За высокими стрельчатыми окнами царила беспросветная тьма. И вдруг в черной заоконной пустоте возникла косматая голова лешего Губертуса, не такая огромная, как на стене кабачка, но достаточно грозная - прижавшись бородатым лицом к стеклу, леший внимательно и недобро разглядывал Ури.
Ури с трудом повернул голову в сторону окна, и Губертус тут же исчез, оставив после себя на оконном стекле переливчатый узор дождевых капель.
Значит, все-таки бред.
Ури приподнялся на локте и огляделся, с трудом преодолевая качнувшую его назад дурноту. Черт его знает, а может, все-таки не бред? Уж очень реалистически выглядела эта огромная кухня с круглым столом на резных ножках в центре и с изразцовой печью в углу. Стену, на которой были экспонированы режущие орудия, снизу подпирала облицованная бордовым гранитом буфетная стойка, сплошь уставленная современными кухонными агрегатами.

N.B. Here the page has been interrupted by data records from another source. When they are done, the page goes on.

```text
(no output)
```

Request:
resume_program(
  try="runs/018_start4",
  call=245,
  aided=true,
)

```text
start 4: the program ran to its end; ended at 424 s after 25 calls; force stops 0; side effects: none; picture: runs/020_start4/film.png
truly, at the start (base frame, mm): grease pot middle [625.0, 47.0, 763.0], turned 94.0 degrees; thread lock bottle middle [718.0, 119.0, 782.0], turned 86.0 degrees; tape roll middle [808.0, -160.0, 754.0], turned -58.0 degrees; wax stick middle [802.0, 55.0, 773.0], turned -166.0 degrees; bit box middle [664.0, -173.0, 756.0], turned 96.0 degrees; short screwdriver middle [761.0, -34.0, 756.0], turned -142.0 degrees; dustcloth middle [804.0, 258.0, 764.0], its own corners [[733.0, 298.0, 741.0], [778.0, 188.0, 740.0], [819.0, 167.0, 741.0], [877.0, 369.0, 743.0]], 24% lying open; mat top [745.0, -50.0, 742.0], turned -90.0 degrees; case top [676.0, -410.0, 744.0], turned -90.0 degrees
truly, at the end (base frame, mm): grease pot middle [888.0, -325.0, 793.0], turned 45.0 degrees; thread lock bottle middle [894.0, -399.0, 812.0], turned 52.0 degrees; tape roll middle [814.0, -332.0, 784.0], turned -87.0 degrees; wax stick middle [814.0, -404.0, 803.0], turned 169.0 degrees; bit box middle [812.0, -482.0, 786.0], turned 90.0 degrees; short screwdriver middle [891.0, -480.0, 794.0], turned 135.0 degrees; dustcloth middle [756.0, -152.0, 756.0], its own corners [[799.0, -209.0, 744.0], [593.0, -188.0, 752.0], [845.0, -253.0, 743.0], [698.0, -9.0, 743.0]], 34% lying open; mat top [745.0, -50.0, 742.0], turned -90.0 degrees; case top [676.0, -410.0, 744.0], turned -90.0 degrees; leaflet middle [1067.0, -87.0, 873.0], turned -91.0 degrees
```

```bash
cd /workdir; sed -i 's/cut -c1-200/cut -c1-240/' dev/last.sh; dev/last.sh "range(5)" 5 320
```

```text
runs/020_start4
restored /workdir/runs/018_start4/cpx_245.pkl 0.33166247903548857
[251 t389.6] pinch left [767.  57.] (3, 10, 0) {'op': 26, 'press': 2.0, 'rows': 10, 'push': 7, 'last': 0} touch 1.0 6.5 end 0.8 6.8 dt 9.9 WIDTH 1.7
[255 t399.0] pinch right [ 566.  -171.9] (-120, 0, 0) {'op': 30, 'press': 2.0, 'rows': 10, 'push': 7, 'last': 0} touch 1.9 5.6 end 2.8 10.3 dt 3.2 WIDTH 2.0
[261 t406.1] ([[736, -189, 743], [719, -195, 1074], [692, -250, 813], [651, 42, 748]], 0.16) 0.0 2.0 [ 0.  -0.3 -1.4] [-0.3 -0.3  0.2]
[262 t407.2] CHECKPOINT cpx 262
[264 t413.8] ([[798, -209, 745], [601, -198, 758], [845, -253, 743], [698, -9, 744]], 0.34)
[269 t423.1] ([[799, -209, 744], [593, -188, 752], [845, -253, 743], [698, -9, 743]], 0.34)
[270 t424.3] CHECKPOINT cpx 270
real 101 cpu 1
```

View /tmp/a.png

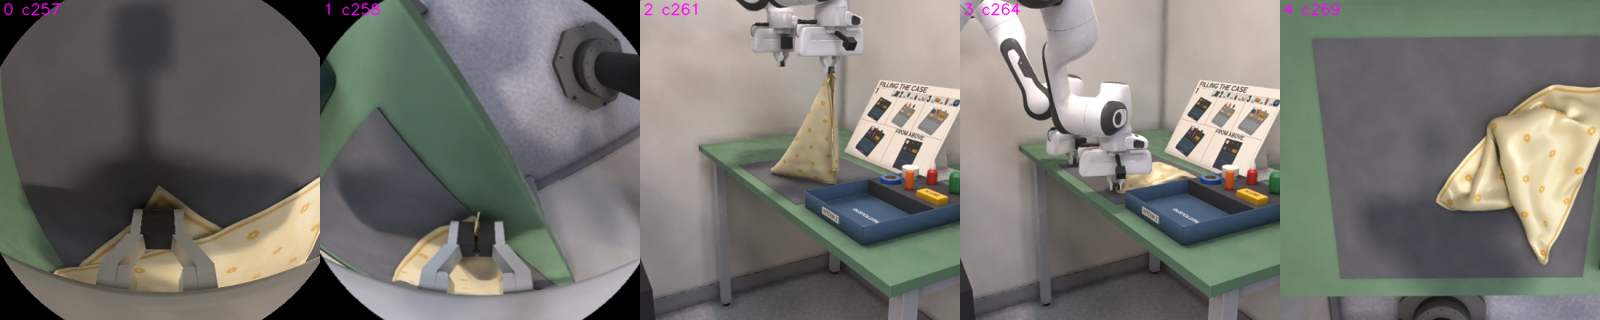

Ури потрогал пальцами наброшенный на его плечи черный махровый халат и порылся в своей слабо мерцающей памяти, но никакой логической связи между собой, этой кухней и этим халатом не нашел. Тогда он ухватился за поручни кресла и попытался встать. Пронзительная боль в правой ноге швырнула бы его на пол, если бы у него не были такие сильные руки. С трудом удержав равновесие, он откинулся назад на подушки кресла, которое под натиском его тела сдвинулось с места и, поскрипывая колесиками, покатилось к резным двустворчатым дверям. После этого пируэта его охватила такая парализующая слабость, что он почувствовал себя совершенно беззащитным и закрыл глаза в предчувствии неминуемого удара больной ногой о дверь. Но в лицо ему дохнул порыв холодного ветра и кресло внезапно остановилось.